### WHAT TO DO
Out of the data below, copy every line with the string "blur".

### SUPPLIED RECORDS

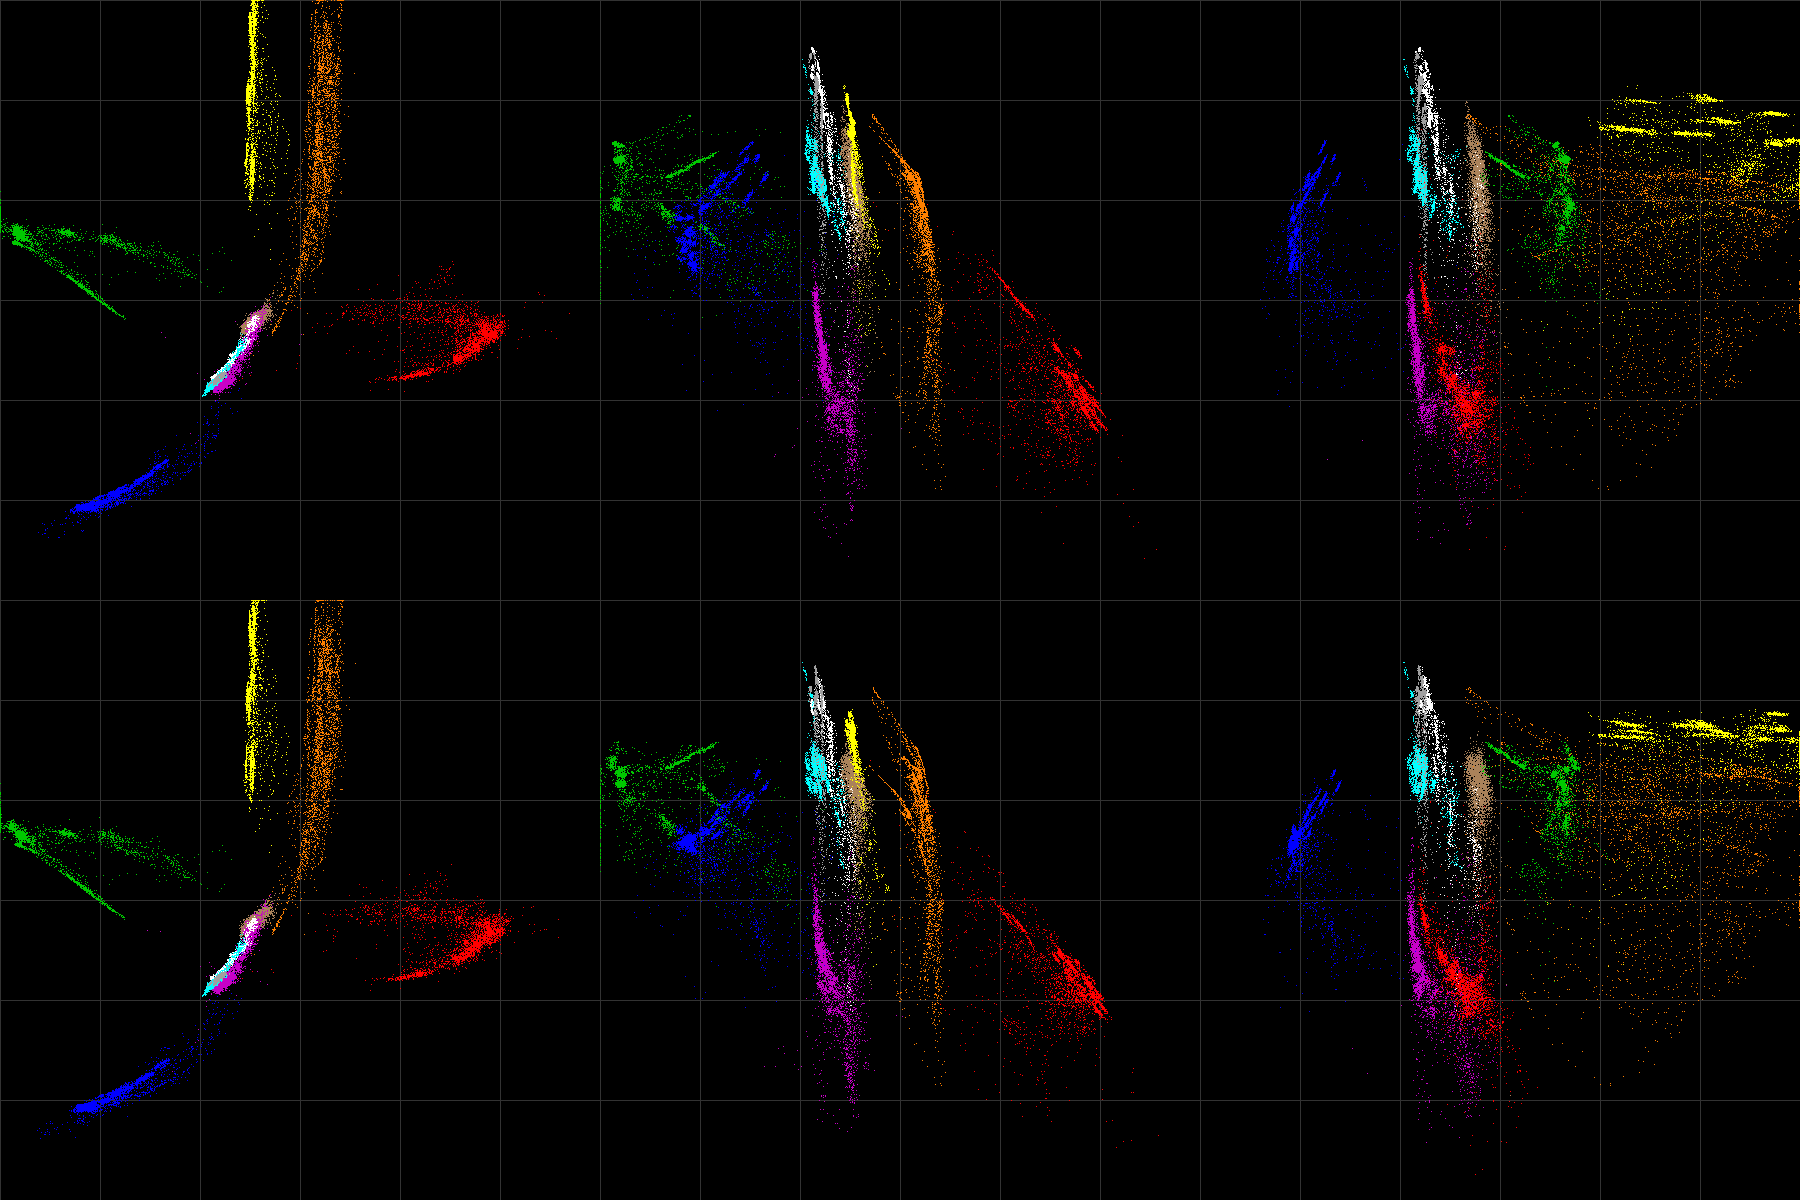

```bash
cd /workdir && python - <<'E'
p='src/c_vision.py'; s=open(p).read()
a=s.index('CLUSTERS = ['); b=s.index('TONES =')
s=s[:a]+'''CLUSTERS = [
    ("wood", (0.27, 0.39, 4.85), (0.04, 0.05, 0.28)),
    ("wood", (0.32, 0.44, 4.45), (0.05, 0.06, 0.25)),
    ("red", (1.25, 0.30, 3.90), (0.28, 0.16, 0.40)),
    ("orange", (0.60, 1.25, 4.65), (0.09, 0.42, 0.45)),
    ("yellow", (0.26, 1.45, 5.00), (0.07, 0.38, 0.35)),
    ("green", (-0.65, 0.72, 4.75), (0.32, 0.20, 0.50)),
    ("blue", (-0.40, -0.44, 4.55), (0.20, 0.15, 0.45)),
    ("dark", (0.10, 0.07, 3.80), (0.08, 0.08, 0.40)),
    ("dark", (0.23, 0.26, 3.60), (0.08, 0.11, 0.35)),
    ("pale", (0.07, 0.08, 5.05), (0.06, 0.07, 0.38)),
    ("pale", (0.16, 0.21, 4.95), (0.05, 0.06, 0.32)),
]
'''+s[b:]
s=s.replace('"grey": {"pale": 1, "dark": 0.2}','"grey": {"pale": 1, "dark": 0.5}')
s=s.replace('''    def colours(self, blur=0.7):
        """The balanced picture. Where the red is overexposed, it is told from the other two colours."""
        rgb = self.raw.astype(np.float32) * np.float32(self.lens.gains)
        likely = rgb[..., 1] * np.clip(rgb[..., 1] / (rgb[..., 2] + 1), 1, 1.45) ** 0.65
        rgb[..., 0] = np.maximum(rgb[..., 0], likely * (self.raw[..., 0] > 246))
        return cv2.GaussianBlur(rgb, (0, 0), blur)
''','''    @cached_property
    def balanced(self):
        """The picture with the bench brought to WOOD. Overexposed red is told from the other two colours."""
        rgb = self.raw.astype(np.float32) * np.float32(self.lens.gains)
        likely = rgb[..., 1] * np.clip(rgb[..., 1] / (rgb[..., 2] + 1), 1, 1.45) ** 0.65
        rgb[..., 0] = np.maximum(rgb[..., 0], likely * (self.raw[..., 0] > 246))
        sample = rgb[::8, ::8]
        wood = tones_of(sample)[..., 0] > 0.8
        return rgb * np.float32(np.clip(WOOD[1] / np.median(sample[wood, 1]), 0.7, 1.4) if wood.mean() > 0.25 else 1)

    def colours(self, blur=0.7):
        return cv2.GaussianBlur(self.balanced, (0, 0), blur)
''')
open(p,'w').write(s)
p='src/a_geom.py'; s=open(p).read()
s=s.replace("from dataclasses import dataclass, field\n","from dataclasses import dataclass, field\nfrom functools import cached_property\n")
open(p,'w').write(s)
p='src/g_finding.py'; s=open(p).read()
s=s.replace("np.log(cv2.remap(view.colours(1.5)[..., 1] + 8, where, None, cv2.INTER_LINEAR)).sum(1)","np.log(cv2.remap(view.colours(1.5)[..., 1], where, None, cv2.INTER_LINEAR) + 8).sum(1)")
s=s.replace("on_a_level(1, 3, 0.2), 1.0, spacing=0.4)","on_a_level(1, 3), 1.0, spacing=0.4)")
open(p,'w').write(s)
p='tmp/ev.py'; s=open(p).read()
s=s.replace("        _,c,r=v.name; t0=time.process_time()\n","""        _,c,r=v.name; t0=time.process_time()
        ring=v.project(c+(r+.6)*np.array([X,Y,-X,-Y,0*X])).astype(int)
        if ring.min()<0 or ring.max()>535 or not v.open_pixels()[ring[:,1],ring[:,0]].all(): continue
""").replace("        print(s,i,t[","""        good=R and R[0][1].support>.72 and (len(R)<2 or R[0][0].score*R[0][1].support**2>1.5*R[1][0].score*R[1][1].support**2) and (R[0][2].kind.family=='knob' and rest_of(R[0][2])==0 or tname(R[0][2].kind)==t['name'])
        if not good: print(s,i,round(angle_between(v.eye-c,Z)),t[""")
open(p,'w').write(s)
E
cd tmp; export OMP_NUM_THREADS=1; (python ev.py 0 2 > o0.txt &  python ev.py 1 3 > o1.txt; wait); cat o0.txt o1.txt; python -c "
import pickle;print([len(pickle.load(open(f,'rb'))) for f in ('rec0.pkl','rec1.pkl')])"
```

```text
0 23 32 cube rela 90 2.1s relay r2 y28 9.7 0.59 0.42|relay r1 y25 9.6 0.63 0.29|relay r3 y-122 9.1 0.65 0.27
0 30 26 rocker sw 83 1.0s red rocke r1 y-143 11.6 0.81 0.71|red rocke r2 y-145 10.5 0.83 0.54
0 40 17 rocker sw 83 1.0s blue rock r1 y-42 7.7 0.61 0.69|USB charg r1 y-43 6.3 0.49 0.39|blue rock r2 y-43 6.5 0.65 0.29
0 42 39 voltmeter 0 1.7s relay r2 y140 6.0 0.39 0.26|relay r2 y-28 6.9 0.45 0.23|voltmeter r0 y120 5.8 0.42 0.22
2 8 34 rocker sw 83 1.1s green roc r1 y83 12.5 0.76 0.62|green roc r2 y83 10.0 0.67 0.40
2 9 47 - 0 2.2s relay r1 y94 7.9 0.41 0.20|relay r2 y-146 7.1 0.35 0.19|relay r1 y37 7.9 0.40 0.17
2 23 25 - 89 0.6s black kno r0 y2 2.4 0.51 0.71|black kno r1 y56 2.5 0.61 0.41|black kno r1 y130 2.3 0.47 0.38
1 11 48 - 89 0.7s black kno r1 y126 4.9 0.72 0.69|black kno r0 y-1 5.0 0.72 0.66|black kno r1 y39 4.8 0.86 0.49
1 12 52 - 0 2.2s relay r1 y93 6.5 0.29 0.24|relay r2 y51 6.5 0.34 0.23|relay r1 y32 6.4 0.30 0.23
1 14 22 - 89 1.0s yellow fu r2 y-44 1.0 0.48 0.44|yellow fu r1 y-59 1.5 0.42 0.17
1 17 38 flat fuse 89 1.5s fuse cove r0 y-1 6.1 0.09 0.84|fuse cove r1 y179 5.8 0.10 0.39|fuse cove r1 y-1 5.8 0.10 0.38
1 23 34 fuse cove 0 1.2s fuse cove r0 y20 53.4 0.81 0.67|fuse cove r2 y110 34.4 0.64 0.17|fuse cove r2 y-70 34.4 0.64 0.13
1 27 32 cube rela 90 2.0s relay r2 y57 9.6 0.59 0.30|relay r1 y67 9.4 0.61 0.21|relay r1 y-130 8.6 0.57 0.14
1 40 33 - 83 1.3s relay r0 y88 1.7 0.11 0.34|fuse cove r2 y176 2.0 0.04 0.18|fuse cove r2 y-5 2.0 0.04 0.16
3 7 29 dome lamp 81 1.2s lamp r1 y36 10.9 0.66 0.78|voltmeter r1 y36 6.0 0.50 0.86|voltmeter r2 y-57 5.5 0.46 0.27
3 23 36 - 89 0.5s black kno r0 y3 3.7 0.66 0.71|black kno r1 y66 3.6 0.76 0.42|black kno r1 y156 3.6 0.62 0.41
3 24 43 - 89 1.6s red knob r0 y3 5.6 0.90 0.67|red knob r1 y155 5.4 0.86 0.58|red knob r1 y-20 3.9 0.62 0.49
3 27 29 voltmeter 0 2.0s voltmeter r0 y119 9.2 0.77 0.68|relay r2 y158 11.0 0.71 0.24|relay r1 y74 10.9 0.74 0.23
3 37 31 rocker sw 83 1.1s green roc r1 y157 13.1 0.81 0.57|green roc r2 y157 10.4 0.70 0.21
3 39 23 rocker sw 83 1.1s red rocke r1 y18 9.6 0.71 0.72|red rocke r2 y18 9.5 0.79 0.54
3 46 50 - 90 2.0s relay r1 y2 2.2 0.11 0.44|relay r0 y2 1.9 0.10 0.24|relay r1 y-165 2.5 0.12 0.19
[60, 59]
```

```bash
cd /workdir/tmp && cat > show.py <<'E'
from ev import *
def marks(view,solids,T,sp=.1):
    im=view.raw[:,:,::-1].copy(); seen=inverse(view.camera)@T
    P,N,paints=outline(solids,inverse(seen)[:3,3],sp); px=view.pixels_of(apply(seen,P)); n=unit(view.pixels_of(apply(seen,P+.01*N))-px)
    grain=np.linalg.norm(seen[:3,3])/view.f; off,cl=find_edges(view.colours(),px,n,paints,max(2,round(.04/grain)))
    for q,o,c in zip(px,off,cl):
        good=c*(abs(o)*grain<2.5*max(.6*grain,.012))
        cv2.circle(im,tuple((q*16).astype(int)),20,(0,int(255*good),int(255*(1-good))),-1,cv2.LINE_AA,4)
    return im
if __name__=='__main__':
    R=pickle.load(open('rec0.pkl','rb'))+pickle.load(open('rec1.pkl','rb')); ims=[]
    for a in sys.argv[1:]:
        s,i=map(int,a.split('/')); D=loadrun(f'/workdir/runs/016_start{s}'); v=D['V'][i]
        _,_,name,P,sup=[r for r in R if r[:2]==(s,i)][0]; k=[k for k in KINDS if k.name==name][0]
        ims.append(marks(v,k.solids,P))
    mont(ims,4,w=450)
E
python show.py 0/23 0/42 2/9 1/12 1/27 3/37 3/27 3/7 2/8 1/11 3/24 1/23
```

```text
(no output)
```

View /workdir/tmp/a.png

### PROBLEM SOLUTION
s=s.replace('''    def colours(self, blur=0.7):
        return cv2.GaussianBlur(rgb, (0, 0), blur)
    def colours(self, blur=0.7):
        return cv2.GaussianBlur(self.balanced, (0, 0), blur)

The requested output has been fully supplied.